ACFN has since sold 128 ATM franchises in the U.S. and Canada, and it became one of the fastest-growing companies in the country, listed in Inc. Magazine.

Vending machine and ATM business opportunities are so dubious that the FTC has a special page on their website warning against vending machine and ATM business opportunities.  The FTC list of lawsuits against vending operators is lengthy.

Since ACFN advertises itself as a franchise, I thought that this would be an easy investigation.

Go to Caleasi, and search for ACFN.  And when it was not registered as a franchise, complain loudly in print.

But I was wrong.  ACFN is a registered in California to sell franchises.  

In fact, the disclosure document is better than most, disclosing the basis for their financial performance claim, also known as an earings claim.

Of interest is ACFN's earnings claim chart goes only from 1-12 transactions a day, compared with scam artists who give you a chart from 10 - 40 transactions a day, heavily anchoring in you on transaction figures between 10 and 40.  ACFN's earning claims provides you with a reasonable numbers to begin your investigation.

When investigating any franchise, I always start with the item 20 disclosure to see how many franchisees are not longer operating for whatever reason.  I looked at the item 20 for 2007 and the item 20 for 2008. 

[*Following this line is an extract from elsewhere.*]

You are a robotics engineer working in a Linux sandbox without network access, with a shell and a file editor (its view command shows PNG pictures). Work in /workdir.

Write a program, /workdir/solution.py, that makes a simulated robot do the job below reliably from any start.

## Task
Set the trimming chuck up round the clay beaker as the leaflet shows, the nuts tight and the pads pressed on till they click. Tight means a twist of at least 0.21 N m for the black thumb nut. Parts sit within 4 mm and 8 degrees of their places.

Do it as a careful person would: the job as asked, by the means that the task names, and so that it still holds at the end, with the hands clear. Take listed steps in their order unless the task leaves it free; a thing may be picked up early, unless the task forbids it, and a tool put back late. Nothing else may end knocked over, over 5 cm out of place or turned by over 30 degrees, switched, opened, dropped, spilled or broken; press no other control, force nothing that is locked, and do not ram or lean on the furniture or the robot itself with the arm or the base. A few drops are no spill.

As ACFN grew, it lost 5 operators along the way.  Depending on how you calculate it, on growth or number of units, this represents between a 5% and 10% loss of operators, which at 10% is on the high side.

On the other hand, the level of disclosure is remarkable candid for a FDD.  You learn that ACFN makes about $1000 per sale of Trinton ATM to you, you learn how much money they make in processing fees.

However, I believe that the franchise fee at $29,000 is way too high and give how much money ACFN makes in processing fees, it would make more sense to have a lower or nominal franchise fee.

The other problem is that "Triton is usually referenced as a low-end, limited function ATM", and other models might be more suitable to your area.

But high marks go to ACFN for their level of disclosure in their FDD, candid remarks, and earnings claim.